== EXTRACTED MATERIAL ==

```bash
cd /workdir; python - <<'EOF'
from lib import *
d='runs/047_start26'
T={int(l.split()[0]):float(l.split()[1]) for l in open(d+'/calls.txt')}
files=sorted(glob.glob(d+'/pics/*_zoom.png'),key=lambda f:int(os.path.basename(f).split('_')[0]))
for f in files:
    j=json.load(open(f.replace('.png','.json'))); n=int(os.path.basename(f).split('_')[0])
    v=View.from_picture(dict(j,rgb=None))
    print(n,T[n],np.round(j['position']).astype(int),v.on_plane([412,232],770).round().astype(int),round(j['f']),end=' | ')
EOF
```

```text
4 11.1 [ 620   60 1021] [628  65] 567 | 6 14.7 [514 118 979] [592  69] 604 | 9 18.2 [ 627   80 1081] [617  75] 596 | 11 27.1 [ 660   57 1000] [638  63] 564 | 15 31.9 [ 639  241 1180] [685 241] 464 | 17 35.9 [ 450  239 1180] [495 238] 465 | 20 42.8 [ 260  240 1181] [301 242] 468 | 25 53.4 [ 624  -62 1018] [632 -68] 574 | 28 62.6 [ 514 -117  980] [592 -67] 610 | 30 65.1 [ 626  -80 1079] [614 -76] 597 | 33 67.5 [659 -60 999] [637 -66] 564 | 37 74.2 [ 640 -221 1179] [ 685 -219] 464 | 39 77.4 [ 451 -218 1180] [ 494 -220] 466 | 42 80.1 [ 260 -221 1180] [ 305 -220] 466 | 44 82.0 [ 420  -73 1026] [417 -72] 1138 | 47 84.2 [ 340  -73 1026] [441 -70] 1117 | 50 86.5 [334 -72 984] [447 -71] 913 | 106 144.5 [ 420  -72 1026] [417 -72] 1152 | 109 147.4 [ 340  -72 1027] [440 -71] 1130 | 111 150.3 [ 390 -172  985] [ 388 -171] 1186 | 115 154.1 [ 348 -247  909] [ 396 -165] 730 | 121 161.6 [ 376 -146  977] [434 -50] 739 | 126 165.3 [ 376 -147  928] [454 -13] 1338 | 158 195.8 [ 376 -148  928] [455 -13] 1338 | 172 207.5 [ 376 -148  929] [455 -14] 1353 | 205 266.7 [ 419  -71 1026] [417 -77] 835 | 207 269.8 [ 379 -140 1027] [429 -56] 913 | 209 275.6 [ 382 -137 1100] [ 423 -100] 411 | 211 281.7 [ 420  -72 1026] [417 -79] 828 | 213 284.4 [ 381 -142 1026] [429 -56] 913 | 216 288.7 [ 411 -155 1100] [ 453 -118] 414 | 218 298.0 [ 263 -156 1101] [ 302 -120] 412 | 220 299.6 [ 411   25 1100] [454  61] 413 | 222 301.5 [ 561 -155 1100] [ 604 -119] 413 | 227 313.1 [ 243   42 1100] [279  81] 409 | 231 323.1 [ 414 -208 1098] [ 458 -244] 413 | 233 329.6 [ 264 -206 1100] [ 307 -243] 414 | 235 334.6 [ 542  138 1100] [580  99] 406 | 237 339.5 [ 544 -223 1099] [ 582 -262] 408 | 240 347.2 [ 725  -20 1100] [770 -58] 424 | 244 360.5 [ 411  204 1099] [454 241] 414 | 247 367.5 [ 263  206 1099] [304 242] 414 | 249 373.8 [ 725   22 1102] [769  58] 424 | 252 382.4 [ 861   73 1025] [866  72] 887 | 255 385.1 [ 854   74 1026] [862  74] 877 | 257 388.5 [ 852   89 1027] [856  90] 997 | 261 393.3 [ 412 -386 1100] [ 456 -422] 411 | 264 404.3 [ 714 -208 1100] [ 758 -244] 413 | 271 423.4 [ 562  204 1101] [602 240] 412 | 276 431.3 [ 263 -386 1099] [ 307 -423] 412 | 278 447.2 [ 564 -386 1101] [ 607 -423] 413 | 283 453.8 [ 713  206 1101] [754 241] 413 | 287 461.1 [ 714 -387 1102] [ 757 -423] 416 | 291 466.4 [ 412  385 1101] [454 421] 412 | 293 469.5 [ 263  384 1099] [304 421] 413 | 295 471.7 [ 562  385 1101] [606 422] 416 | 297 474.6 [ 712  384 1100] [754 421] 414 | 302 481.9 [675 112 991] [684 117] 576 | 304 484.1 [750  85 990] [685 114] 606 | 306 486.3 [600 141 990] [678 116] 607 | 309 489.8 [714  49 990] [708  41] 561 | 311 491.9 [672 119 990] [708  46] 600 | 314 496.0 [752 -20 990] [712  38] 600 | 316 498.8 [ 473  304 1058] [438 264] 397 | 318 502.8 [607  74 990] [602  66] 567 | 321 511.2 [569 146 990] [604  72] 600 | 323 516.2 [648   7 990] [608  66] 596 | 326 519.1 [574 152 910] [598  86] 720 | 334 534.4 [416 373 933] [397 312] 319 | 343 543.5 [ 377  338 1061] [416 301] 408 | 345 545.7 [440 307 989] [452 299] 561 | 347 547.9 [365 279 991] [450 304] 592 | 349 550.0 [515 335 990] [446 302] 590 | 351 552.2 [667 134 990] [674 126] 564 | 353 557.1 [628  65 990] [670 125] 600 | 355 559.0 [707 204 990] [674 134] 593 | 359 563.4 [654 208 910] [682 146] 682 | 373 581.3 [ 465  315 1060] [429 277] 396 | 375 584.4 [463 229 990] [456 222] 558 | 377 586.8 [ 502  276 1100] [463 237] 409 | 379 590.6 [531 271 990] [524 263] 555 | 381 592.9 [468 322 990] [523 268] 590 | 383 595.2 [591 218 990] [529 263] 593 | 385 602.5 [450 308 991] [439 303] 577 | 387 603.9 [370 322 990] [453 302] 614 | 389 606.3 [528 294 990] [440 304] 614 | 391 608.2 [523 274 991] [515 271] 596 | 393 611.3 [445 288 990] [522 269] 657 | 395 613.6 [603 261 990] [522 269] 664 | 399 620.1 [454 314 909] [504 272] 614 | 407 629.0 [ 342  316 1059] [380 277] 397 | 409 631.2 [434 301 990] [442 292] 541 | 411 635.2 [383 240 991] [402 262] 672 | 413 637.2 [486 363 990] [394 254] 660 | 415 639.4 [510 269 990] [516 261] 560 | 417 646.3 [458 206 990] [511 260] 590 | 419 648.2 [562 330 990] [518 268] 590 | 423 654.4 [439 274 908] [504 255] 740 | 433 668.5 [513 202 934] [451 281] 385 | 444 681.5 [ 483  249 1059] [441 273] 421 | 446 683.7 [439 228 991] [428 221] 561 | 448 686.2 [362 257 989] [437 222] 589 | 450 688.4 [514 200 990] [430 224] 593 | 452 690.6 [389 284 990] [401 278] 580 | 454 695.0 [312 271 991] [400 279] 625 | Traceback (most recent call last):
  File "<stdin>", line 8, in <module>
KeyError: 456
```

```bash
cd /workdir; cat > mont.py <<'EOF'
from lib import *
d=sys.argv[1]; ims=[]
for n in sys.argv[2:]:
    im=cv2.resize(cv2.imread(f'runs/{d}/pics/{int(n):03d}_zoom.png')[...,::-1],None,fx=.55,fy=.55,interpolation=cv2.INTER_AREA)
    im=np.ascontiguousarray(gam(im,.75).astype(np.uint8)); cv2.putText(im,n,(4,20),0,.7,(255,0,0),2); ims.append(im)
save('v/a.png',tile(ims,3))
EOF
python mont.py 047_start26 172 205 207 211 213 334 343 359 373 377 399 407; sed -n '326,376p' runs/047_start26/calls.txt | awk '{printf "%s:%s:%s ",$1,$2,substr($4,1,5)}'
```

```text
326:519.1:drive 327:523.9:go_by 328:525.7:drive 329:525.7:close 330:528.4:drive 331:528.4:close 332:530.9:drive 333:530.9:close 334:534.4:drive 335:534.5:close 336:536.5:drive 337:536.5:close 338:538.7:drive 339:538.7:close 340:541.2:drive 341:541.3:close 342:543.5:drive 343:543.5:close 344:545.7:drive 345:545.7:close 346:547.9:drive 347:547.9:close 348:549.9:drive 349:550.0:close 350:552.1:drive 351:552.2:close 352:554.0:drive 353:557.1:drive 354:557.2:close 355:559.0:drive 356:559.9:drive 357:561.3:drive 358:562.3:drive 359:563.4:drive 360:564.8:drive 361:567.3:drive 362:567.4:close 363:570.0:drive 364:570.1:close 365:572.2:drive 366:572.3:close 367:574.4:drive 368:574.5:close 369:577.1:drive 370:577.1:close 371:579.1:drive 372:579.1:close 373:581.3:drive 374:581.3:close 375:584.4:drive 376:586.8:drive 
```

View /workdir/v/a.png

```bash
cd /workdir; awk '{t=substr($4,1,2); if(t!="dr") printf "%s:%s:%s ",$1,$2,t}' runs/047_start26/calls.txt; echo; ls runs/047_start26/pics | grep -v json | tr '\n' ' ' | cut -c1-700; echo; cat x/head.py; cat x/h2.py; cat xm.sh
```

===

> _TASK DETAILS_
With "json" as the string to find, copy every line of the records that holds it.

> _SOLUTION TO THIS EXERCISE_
    j=json.load(open(f.replace('.png','.json'))); n=int(os.path.basename(f).split('_')[0])
cd /workdir; awk '{t=substr($4,1,2); if(t!="dr") printf "%s:%s:%s ",$1,$2,t}' runs/047_start26/calls.txt; echo; ls runs/047_start26/pics | grep -v json | tr '\n' ' ' | cut -c1-700; echo; cat x/head.py; cat x/h2.py; cat xm.sh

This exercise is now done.